Egypt

Ministers information reviews the analysis of the Fitch Agency for the global economic sectors during 2025

The Information and Decision Support Center in the Council of Ministers has highlighted the report issued by the American agency, entitled & quot; the prospects for global industries for the year 2025- Mid-year update & quot; which indicated that the agency’s expectations for 2025 will witness with its end an abundance in agricultural supplies and pressure on oil and gas prices, with limited growth in cars and infrastructure, and challenges to banks by doing Low benefit, and the decline in commodity prices against high minerals, while consumption and tourism tend to recover gradually amid geopolitical and commercial risks, with the emergence of the role of renewable energy, logistics and pharmaceutical industries in shaping the features of the global economy. Global supplies of grains during the year 2025, which will prevent significant rates of prices. The US Department of Agriculture expected wheat imports to decline by 15.7% and corn by 31.6% for the 2024/2025 season, in addition to strong production of major producers.

& nbsp; And & quot; OPEC+& quot;, which will increase the prices on prices. Global demand remains unconfirmed by the effects of the trade war and inflation, despite the stable economic growth and the increase in demand for fuel.
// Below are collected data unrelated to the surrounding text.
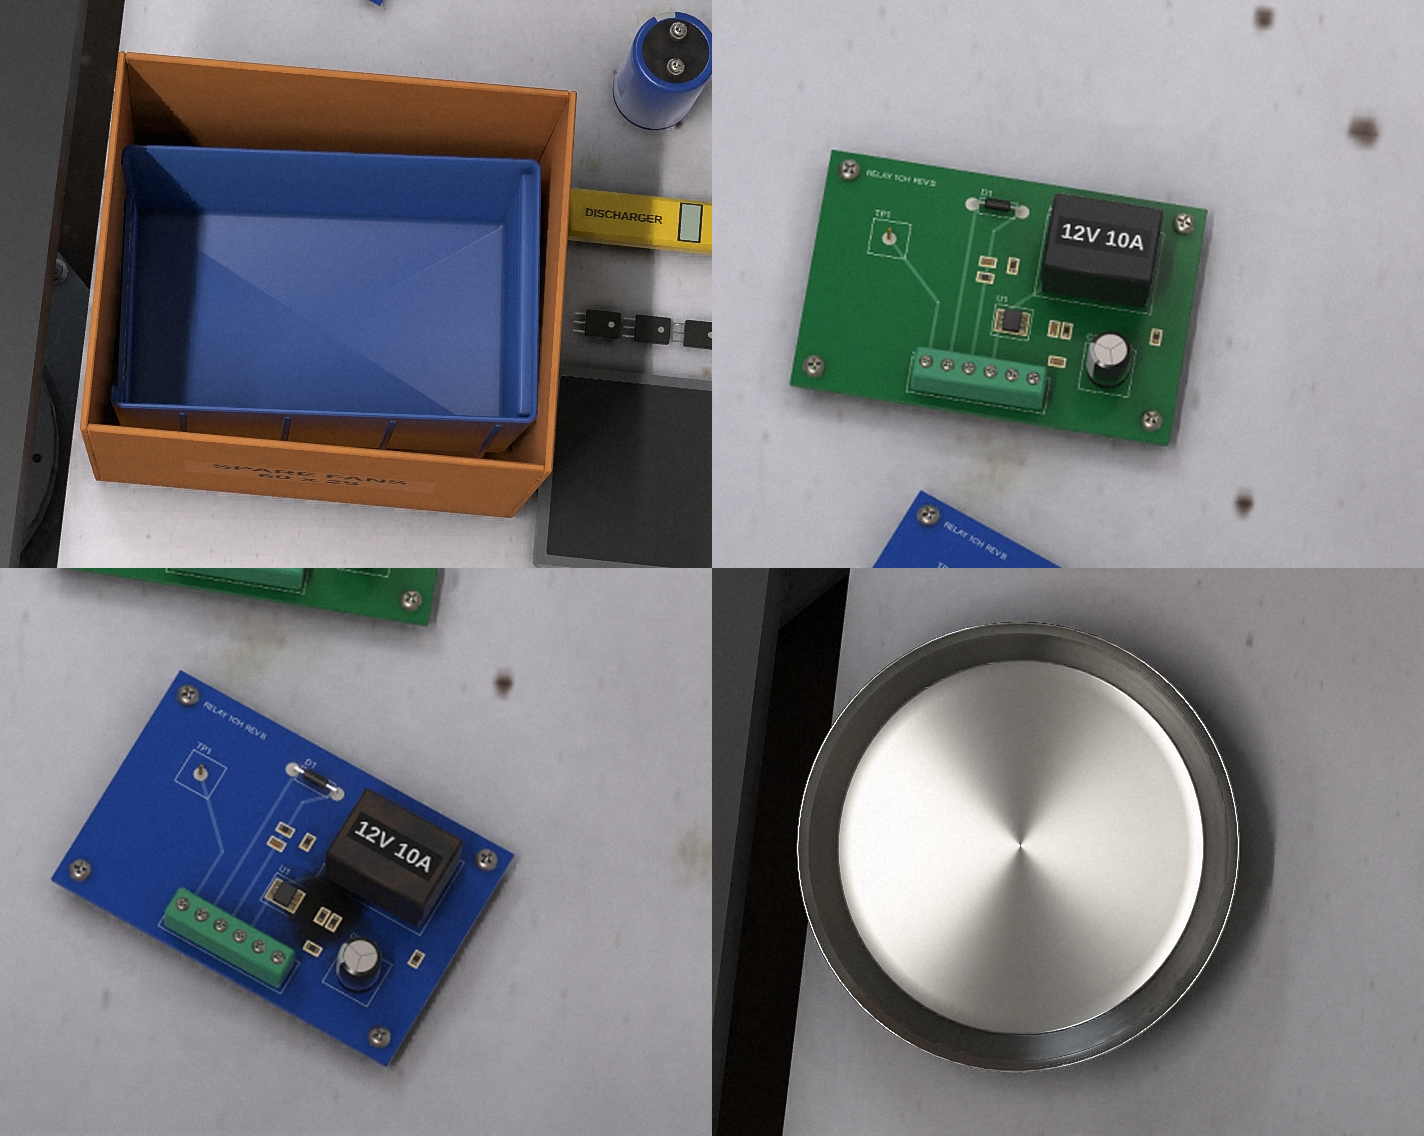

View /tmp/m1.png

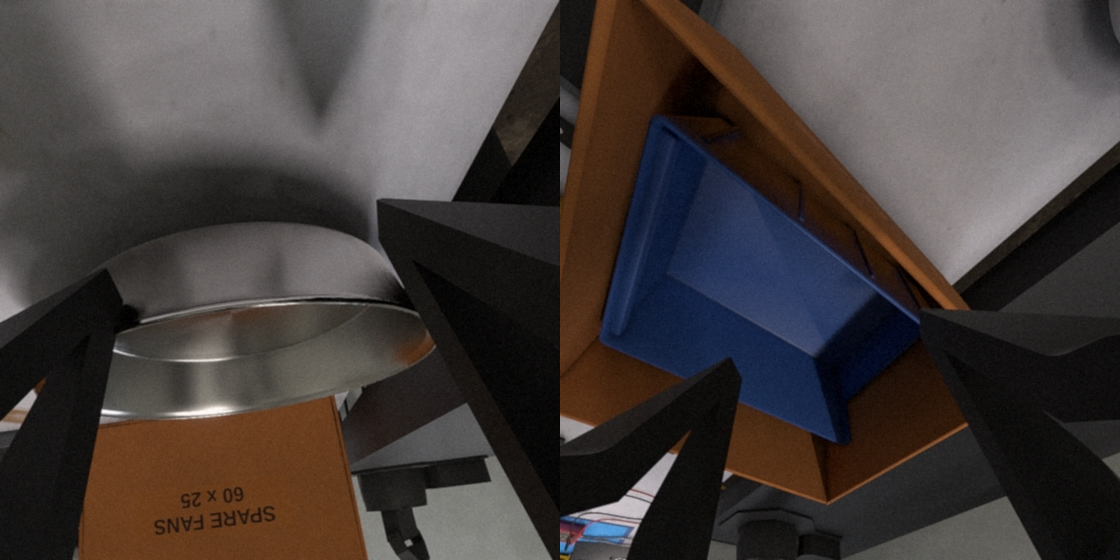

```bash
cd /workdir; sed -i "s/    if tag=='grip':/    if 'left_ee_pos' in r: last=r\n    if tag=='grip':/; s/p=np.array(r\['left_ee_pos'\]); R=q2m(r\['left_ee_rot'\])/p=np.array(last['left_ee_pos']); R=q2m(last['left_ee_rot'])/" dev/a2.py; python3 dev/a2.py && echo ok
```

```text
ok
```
& nbsp; The major, while the growth of oil production in the United States is likely to slow down due to market conditions. The high risk is a major danger in the markets that depend on the United States of America, as the prices of car components will increase and press manufacturers, which in turn will try to pass costs to consumers. Emerging markets turn into a pivotal in the adoption of electric vehicles, supported by developments in batteries technology, while manufacturers focus on flexible production strategies to adapt to the stagnation of demand in major markets. Certainty resulting from customs duties and political pressure from the complexity of expectations. Interest and acquisition activity is increasing at the local level and between medium -sized banks, while the cross -border mergers in Europe remain unprocessed. The interest in digital assets and cryptocurrencies also witnesses a significant growth that opens new revenue sources, but it exposes banks to regulatory and cyber risks.

& nbsp; And retail, global spending will witness the first real growth in the years of inflationary pressure 2022-2024, but pre-pandemic levels will not return before 2026. Consumers focus on basic commodities due to high prices, with a noticeable growth in Asia and the Gulf Cooperation Council countries, compared to slowing down in the United States of America, stumbling in Western Europe and gradually recovery in sub-Saharan Africa. However, the sector faces challenges from high customs duties, inflation and geopolitical tensions. The state of Trump is likely to perform the state of Trump & quot; The second to major changes in the construction sector within the United States of America and outside, while regional tensions in the Middle East and North Africa may contribute and international demand for biomedics in sub -Saharan Africa in promoting the development of alternative logistical corridors.

& nbsp; And relying on alternative methods. Investments in the strategic wild lanes increase the flexibility of supply chains between Asia and Europe, while they will affect the demand for air charging. China, South Korea and Japan will dominate the shipbuilding sector with increased demand, while Western markets will remain tied. Logistics in Asia will also accelerate the support of artificial intelligence and robots. Financial pressure on manufacturers. Tensions between the United States of America and China are likely to create separate supply chains, with clinical trial activities declining and increasing China’s share. Although global solar power increases by 16% to 2,200 gigawatts, this growth is slower than previous years. The distributed solar energy will become a major factor in maintaining the growth of the sector, while the problems of the batteries and the insecurity of demand will lead to negative pricing phenomena that limit the investments.

& nbsp; 2019. Although armed conflicts and commercial wars will affect some markets, the stability of the global economy and the growth of consumer spending will give the sector positive prospects, with an increasing trend towards digitization in visa requests and the use of artificial intelligence to enhance tourism flows.